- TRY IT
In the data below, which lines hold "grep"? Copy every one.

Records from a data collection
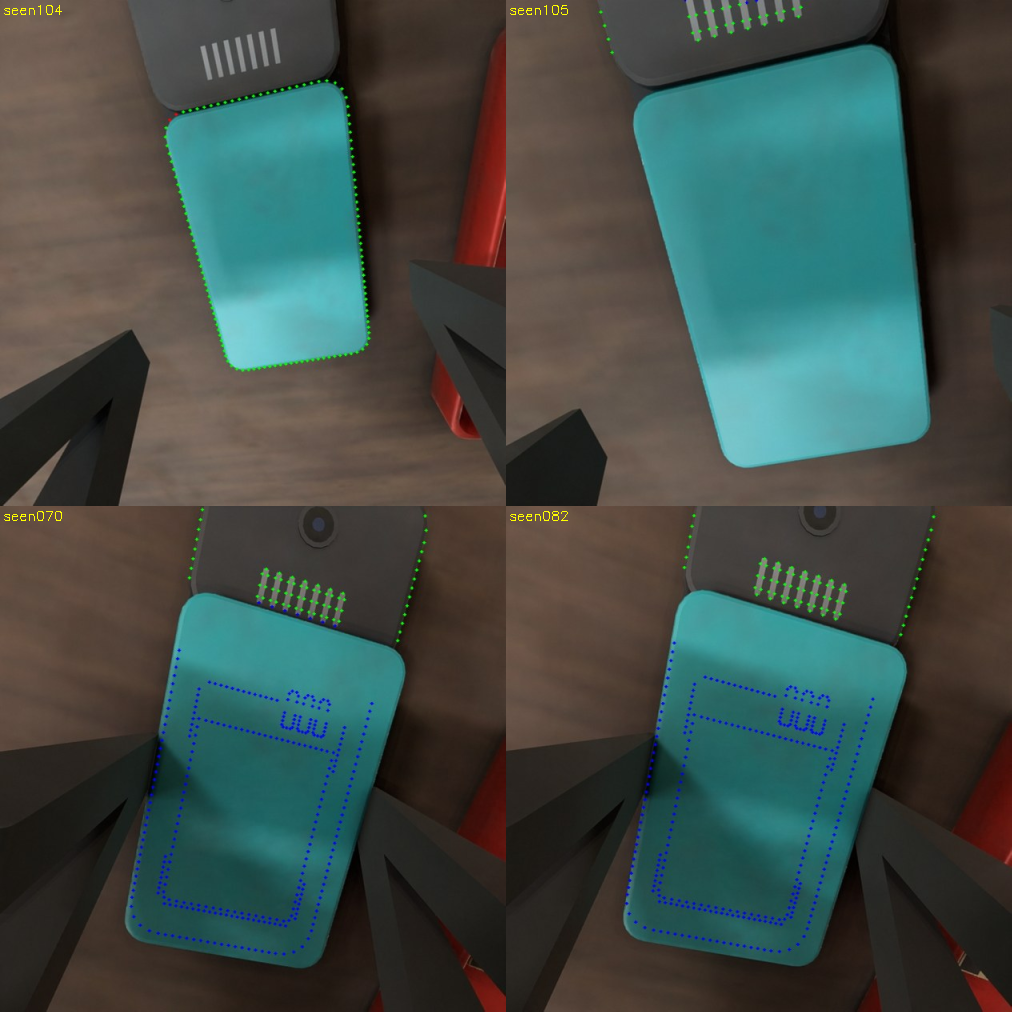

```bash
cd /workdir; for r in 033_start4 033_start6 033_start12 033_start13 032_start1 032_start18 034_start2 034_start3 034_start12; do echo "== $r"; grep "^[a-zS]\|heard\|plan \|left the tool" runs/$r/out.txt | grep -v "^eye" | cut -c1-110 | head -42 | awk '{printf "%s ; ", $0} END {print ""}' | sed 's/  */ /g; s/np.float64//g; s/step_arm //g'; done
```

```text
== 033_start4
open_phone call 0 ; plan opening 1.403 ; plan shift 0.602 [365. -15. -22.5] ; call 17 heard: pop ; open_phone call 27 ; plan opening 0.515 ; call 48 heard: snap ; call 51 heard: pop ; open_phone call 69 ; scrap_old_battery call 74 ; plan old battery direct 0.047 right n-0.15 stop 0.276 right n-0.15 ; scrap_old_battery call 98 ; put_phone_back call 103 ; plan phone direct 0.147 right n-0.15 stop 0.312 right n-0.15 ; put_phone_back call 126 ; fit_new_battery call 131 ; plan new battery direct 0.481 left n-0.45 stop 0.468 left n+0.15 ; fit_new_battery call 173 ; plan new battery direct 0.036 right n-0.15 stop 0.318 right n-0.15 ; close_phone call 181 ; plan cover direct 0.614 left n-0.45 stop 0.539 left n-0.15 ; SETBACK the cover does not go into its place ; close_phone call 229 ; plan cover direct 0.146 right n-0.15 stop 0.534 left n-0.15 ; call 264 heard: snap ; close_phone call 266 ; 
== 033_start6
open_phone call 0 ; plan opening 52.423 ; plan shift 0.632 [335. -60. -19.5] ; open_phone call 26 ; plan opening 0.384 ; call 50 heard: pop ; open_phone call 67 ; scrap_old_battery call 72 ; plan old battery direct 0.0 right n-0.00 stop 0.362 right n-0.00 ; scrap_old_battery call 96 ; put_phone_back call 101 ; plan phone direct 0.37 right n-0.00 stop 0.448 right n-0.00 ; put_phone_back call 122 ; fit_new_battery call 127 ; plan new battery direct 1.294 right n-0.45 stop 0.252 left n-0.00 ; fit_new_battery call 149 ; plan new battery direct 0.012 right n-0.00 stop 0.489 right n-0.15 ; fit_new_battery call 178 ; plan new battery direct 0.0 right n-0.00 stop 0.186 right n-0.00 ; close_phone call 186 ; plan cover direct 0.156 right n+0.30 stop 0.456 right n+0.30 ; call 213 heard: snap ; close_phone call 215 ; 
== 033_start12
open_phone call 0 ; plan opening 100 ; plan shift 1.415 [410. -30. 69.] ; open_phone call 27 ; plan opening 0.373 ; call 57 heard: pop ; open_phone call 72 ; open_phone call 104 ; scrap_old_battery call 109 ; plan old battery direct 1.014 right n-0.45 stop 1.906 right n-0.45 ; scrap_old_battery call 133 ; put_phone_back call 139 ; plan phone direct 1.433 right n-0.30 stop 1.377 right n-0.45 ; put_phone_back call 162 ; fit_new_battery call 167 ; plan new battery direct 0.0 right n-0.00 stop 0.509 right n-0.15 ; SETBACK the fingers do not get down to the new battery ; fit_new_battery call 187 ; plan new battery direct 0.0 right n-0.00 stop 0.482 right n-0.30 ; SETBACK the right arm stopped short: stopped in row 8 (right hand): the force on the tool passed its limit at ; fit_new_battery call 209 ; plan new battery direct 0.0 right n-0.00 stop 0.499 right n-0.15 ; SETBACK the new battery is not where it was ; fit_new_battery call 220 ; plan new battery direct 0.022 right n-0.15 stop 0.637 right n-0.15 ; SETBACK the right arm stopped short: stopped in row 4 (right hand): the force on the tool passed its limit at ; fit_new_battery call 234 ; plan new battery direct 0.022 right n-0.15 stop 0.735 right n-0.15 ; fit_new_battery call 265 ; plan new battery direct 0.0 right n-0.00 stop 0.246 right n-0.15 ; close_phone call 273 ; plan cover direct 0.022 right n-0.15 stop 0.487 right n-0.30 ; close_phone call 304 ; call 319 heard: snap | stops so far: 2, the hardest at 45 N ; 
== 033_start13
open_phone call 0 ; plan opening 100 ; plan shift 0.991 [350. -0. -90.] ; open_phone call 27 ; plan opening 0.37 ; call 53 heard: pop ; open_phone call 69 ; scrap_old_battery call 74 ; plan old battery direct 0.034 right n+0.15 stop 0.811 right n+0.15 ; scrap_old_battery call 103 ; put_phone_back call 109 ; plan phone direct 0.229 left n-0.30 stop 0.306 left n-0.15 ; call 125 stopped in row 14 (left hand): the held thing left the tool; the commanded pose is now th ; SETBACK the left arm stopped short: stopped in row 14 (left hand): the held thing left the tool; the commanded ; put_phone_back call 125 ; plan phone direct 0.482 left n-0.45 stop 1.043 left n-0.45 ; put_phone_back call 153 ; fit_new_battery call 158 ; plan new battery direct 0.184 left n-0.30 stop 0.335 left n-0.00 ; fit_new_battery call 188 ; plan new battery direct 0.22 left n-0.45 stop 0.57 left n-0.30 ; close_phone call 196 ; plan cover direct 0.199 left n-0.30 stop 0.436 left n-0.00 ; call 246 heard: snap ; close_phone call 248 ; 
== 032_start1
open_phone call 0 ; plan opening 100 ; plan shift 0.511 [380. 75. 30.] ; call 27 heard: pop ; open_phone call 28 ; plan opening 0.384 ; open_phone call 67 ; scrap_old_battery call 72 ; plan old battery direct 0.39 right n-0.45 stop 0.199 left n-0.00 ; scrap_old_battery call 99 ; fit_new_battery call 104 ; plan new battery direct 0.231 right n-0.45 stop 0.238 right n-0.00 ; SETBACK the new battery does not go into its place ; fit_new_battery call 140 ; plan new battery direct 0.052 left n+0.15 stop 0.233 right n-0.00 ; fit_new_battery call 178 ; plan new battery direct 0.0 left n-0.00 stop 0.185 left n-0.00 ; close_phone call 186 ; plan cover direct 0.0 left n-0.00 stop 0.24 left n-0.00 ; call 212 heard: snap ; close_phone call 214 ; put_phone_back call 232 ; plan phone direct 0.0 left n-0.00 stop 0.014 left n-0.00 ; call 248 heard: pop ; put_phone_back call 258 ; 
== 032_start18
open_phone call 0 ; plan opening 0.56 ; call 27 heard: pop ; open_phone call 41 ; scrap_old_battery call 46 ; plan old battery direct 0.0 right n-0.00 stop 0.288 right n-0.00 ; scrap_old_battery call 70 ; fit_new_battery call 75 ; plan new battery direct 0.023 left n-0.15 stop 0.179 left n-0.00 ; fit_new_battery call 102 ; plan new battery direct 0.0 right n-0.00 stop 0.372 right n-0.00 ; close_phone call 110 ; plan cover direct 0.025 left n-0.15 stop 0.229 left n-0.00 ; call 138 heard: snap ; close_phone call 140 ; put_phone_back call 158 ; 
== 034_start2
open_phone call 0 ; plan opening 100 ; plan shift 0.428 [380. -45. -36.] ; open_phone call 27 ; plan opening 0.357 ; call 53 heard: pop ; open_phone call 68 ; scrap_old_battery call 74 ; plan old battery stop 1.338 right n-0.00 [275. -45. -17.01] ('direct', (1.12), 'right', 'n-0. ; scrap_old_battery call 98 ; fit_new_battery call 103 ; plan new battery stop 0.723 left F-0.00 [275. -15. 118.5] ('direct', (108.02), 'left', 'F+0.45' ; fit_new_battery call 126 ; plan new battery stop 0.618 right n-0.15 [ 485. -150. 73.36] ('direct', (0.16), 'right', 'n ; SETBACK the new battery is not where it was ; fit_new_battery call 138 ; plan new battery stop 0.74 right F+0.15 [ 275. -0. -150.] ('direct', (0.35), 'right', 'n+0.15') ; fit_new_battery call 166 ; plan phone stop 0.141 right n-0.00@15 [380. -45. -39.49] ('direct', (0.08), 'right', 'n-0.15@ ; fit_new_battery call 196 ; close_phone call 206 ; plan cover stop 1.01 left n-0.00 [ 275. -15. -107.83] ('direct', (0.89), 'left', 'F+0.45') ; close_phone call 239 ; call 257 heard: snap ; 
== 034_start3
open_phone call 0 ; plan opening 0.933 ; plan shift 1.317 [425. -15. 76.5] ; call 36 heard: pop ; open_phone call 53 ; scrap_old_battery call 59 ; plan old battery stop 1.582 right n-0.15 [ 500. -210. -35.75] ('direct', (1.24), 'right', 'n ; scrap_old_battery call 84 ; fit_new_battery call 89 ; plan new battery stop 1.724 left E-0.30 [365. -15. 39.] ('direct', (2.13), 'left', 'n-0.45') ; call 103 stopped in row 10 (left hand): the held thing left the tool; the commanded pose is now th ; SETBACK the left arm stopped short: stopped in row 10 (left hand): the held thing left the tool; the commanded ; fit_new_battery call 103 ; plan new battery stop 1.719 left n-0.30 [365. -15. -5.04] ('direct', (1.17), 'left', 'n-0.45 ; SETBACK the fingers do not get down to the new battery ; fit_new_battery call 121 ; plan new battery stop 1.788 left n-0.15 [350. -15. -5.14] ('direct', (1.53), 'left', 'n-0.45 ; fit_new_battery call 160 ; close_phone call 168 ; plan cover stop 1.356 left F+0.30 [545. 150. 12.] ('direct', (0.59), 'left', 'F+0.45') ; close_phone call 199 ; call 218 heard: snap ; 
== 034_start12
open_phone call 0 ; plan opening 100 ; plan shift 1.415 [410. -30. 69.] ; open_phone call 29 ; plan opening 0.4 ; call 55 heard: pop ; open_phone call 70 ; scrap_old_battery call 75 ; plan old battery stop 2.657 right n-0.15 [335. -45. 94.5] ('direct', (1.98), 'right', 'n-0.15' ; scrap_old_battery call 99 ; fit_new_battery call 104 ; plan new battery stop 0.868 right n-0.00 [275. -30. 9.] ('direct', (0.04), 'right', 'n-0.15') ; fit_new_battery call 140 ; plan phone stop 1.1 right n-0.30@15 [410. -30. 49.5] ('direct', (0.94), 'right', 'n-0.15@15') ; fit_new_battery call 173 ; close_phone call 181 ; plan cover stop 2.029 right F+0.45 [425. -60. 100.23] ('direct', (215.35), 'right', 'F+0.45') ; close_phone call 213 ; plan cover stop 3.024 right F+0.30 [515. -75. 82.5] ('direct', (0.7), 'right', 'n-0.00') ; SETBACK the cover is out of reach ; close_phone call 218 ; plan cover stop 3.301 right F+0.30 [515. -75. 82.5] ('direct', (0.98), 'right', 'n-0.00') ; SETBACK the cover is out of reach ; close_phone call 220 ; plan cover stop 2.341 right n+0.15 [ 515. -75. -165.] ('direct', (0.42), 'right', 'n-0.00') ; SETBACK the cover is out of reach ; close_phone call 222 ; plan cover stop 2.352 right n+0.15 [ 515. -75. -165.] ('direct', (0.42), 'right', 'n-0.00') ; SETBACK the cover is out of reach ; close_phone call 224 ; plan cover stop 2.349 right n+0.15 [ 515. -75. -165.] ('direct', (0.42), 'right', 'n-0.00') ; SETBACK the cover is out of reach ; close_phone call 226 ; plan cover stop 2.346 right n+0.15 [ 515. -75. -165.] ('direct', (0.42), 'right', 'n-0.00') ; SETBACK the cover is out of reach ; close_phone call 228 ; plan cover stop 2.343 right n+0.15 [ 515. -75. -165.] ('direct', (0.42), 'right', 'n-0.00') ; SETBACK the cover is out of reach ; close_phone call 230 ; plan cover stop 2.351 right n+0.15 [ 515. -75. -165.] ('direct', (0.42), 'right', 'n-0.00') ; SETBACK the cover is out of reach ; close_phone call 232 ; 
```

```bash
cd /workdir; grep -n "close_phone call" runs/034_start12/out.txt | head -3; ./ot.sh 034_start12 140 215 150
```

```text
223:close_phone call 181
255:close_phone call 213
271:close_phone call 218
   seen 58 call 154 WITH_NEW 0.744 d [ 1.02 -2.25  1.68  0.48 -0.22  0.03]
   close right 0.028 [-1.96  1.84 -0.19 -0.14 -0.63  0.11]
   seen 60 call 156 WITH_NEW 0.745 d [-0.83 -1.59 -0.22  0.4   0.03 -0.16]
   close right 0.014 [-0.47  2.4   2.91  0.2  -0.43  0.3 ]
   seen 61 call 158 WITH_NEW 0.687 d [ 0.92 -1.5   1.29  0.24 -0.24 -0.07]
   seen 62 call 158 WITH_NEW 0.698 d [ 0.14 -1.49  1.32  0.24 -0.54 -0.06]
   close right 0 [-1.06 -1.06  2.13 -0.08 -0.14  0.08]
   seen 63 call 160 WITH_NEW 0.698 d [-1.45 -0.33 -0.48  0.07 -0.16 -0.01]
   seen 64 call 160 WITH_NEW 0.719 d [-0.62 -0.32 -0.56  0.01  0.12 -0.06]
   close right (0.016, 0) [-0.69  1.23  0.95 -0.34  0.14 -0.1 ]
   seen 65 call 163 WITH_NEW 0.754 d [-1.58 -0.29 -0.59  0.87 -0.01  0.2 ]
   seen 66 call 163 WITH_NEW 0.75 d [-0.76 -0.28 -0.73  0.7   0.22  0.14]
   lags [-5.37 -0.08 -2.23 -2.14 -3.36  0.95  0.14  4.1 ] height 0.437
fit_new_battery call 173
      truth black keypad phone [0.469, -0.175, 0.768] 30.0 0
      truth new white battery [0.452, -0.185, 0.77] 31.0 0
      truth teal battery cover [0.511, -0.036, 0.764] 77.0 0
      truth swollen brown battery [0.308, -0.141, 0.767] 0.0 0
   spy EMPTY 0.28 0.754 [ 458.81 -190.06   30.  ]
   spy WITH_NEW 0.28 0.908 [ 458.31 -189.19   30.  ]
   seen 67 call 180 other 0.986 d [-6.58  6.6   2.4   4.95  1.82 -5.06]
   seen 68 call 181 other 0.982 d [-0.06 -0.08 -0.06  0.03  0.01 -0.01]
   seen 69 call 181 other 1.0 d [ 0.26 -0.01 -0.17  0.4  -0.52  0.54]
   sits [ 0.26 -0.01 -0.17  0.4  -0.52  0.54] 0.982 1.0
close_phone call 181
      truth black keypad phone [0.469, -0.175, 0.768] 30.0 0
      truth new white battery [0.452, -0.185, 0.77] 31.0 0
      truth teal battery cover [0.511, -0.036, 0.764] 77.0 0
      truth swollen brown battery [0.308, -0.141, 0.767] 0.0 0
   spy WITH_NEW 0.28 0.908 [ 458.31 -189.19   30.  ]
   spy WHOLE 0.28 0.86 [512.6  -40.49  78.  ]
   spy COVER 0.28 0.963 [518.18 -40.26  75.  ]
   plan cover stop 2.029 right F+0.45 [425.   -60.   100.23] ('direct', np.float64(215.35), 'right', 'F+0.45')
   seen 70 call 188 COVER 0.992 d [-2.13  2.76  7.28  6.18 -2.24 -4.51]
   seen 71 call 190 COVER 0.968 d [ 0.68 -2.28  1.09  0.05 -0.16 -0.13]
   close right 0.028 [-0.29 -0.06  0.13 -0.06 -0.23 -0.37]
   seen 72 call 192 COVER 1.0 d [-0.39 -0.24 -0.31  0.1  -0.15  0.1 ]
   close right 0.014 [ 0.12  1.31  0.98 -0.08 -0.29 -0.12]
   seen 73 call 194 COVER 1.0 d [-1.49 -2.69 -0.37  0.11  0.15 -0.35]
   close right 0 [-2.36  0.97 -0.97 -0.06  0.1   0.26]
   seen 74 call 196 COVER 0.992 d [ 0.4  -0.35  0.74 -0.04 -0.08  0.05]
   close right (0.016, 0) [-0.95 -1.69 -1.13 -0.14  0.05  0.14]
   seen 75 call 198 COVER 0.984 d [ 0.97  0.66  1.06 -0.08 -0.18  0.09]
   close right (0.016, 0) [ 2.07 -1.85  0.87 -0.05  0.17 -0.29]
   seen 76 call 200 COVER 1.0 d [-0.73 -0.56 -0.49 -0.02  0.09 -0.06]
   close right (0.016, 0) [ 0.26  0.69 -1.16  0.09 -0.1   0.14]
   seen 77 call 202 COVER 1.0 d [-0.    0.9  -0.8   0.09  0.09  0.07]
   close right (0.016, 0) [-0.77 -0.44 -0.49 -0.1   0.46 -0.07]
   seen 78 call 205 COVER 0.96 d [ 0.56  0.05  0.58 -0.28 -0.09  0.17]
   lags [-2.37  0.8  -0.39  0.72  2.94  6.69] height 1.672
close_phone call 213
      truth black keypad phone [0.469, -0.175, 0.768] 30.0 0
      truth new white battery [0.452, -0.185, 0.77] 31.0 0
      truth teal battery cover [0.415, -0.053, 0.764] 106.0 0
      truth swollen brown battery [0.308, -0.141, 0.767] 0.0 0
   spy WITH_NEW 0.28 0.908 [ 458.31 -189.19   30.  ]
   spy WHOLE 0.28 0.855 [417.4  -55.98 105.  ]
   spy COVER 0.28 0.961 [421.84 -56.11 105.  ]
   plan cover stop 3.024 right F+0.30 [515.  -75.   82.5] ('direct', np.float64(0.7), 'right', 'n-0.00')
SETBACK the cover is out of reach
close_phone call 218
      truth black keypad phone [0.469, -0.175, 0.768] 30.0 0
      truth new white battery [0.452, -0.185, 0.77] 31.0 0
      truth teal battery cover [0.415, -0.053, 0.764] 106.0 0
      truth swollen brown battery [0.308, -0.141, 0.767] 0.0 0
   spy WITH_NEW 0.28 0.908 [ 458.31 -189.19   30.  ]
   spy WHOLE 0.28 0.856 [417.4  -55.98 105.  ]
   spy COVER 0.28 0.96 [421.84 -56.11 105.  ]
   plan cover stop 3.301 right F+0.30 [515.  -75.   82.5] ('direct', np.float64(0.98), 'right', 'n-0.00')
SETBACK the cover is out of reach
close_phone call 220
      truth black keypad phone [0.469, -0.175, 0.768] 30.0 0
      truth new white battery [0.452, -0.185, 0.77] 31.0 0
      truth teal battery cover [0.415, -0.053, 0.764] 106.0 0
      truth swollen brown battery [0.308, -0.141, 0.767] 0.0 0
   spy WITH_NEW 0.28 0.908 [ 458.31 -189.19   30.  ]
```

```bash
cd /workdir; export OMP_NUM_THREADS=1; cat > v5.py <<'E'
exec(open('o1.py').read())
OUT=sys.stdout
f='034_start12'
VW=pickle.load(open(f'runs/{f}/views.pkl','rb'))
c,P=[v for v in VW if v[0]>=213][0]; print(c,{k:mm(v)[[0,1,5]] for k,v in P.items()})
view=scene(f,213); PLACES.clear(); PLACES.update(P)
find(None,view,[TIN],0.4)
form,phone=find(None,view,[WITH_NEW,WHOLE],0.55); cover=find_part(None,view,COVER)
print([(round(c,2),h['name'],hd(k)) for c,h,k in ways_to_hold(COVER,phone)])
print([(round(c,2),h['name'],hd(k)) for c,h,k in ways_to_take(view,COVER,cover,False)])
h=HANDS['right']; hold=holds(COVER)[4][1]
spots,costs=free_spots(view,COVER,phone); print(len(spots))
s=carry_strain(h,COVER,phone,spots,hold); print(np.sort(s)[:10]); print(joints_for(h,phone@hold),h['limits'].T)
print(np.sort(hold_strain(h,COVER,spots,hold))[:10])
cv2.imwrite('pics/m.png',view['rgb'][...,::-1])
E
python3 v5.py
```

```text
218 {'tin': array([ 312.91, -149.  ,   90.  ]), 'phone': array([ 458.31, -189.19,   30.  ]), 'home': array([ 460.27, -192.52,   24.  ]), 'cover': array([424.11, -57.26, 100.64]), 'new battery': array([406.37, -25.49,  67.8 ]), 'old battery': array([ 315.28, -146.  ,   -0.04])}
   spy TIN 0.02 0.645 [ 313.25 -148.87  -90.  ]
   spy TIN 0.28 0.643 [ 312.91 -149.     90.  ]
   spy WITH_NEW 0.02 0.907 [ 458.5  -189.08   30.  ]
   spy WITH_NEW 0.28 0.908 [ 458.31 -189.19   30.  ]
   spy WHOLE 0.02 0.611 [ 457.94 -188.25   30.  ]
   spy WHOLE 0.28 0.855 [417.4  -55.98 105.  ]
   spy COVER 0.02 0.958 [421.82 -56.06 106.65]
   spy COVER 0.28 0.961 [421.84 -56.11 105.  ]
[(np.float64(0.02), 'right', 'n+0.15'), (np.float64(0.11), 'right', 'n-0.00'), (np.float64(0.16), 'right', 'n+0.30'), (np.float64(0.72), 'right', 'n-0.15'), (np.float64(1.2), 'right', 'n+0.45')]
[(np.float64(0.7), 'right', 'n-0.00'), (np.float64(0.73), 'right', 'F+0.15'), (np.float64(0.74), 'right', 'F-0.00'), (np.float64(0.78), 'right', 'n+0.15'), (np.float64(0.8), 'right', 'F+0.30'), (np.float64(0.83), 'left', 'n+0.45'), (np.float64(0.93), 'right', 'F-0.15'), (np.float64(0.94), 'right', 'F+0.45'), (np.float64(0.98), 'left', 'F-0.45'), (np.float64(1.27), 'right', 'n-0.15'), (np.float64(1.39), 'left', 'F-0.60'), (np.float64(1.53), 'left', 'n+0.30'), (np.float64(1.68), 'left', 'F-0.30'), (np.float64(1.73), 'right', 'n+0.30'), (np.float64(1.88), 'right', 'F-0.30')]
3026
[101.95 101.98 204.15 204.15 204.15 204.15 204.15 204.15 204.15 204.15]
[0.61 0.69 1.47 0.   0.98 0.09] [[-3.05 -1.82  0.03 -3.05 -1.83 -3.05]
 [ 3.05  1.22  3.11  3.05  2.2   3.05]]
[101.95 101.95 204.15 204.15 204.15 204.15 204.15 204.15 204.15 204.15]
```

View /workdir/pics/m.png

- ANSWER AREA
cd /workdir; for r in 033_start4 033_start6 033_start12 033_start13 032_start1 032_start18 034_start2 034_start3 034_start12; do echo "== $r"; grep "^[a-zS]\|heard\|plan \|left the tool" runs/$r/out.txt | grep -v "^eye" | cut -c1-110 | head -42 | awk '{printf "%s ; ", $0} END {print ""}' | sed 's/  */ /g; s/np.float64//g; s/step_arm //g'; done
cd /workdir; grep -n "close_phone call" runs/034_start12/out.txt | head -3; ./ot.sh 034_start12 140 215 150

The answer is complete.